Berjalan aku ke belakang melihat Kak Maya yang bekerja di dapur kantin "Udah selesai ngepelnya Kak, ada lagi yang bisa aku kerjain?" Tanyaku ke Kak Maya.
Nampaknya kerjaan dia juga sudah mau selesai. Sudah mengikat plastik sampah dia. Tinggal di buang saja lagi.
"Udah selesai yaa.. Bersihkan ngepelnya?" tanyanya agak bercanda.
"Bersihlaah. Masa nggak bersih ngepel doang." balasku agak bercanda juga.
"hu um yaudah. Nggak ada lagi kerjaan. Bangkunya udah di naikin ke meja kan?"
"Eh iya.. belum . Aku naikin dulu." Balik aku ke depan lagi buat naikin bangku-bangku kantin nih. Gampang aja naikinnya. Cuma bangku-bangku panjang itu aja yang agak susah dikit. Dikit aja sih susahnya.
"Al.." Kak Maya memanggilku.
"Apa Kak..?" sahutku. Pergi aku menghampiri dia lagi.
"Ada apa sama kamu?"
"Ada apa kenapa pula ? nggak ada apa-apa."
"Nampak sama Kakak, kamu agak beda aja kamu dari biasanya. Biasanya semangat kali kerja, ketawa-ketawa dengan adik-adik tuh. Kini udah berubah aja lagi. Diam-diam aja. Kasian juga adik-adik tu kamu PHP in. Lagi ada masalah apa? cerita-ceritalah sama Kakak.
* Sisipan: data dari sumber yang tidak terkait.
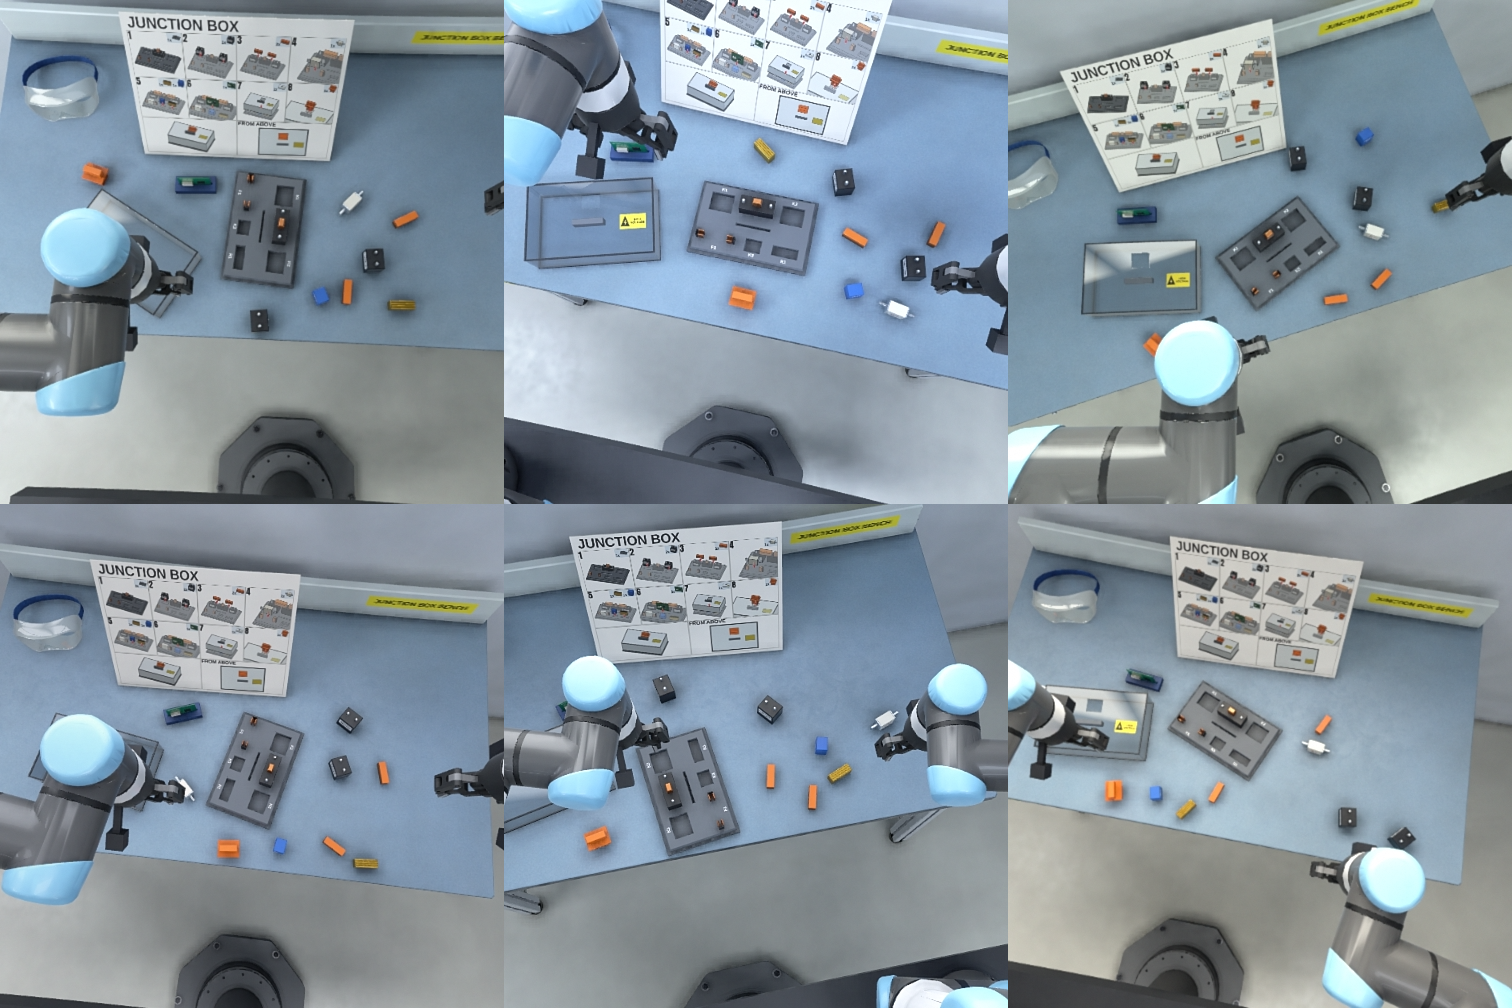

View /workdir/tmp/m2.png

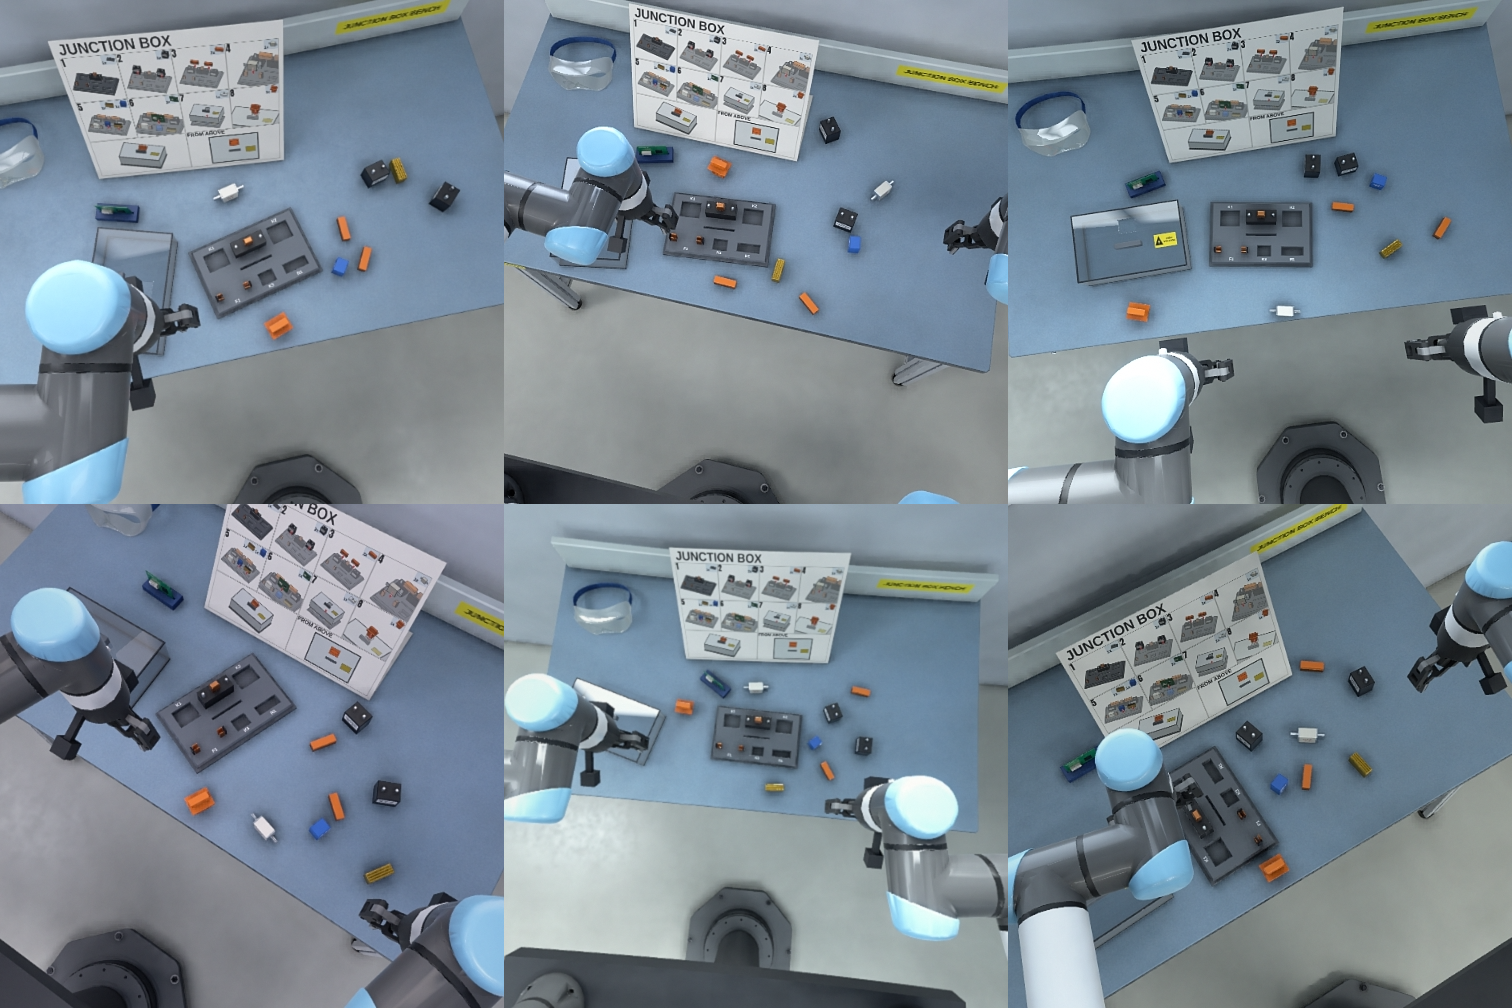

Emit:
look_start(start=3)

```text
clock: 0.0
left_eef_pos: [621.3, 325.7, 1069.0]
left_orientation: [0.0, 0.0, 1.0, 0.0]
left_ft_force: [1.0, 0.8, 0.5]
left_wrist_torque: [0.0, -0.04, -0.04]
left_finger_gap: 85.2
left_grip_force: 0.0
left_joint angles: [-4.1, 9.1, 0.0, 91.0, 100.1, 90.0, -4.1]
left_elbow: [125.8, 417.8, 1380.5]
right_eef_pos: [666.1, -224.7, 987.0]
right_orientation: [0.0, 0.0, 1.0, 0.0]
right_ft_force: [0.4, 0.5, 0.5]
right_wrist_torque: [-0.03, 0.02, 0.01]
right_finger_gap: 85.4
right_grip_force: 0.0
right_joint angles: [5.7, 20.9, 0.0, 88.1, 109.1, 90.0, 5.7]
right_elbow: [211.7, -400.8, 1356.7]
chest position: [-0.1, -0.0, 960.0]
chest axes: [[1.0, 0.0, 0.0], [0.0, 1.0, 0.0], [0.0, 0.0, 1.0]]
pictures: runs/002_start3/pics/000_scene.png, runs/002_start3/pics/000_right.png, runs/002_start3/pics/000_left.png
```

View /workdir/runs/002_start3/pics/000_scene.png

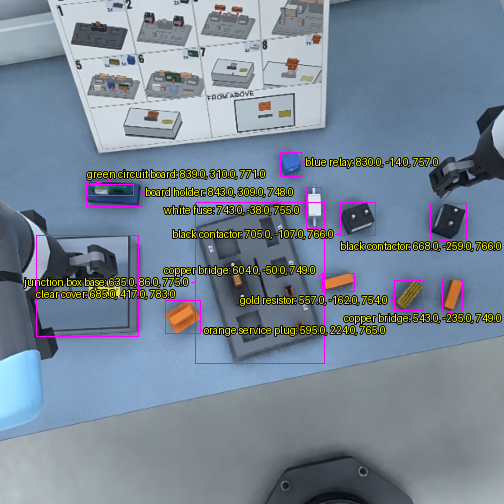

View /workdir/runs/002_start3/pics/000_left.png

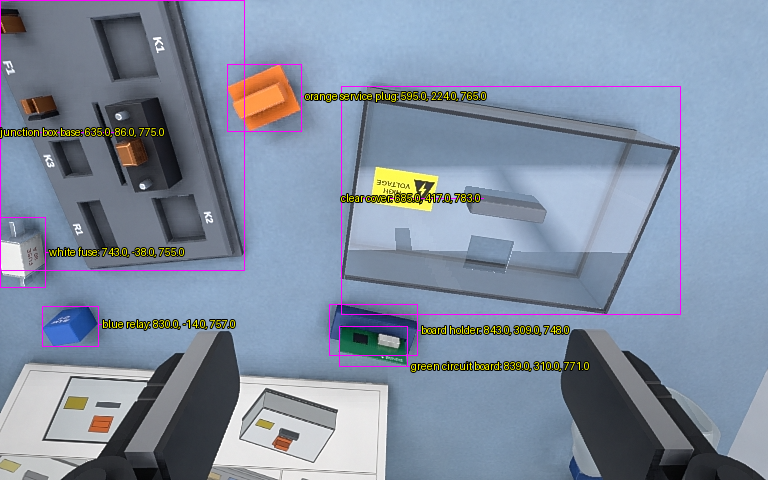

Kalau urusan anak muda, Kakak udah pengalaman." Pede juga dia.
Tapi betul juga kata Kak Maya kalau dipikir-pikir. Biasanya aku becanda-becanda sama cewek-cewek SMP ini. Aku rayu-rayu juga sampai pada salting aku buat. Tapi, se salting-saltingnya mereka, tetap aja mereka balik lagi, balik lagi ke sini. Sampai dua kali, tiga kali sehari main ke kantin Kak Maya nih.
"Hmm.. sebenarnyaa ada..." aku gantung sedikit omonganku. Soalnya agak ragu juga aku mau bercerita. Masa ke Kak Maya ceritanya yang istri dari Bang Anton, kakak Sepupuku. Nanti kalau dia cerita ke Bang Anton, kan malu jadinya.
"Memang ada masalah sedikit Kak. Tapi nggak bisa dibilang masalah anak muda juga sih. Agak serius dikit."
"Apa tuh.. Ceritainlah sama Kakak. Siapa tau Kakak bisa ngasih saran yang bagus." katanya. Bersemangat pula dia nampaknya.
"Iya juga sebetulnya Kak, aku lagi butuh saran yang agak bijak dikit."
"Serius banget masalahnya? kamu nggak bikin Melan hamil kan?"
"Ah Kakak nih... becanda aja."
"Yaa siapa tau kan, banyak anak ABG sekarang kayak gitu."
"Aku bukan ABG sekarang Kaak, udahlah nggak jadi curhatnya." Pura-pura merajuk aku sedkit.
"Hehee... Yaudah di depan tulah cerita ha.."
Pergi Kak Maya ke depan melewatiku. Setelah itu dia turunkan lagi satu bangku yang tadi sudah aku naikkan. Aku susul nurutin bangku juga.
"Udah, mulailah ceritanya.." katanya sambil sedikit menggeser kursinya ke dekat aku. Terlalu dekat aku rasa. Hampir menempel pula kursi kami.
"Gini Kak, Kak Maya kan tau aku mau kerja di Pabrik Karet baru tuh. Kalau Ijazah SMA ku udah keluar, mau langsung aku masukin."
"Iya, kata Mamak, udah dijamin sama Pak Desa kalau kamu bakal terima di situ.."
"Iya itu Kak." kataku.
Aku memang tinggal nunggu waktu aja lagi untuk bekerja di pabrik baru tuh. Soalnya, dulu waktu pabrik itu dibangun, aku dan kawanku Romi sudah pergi kesana kemari buat menemui orang-orang yang kira-kira bisa masukin ke sana. Sampai ahirnya, Bapak Kepala desa ngasih kami berdua jaminan kalau kami berdua pasti akan diterima di pabrik tersebut, asal syaratnya terpenuhi.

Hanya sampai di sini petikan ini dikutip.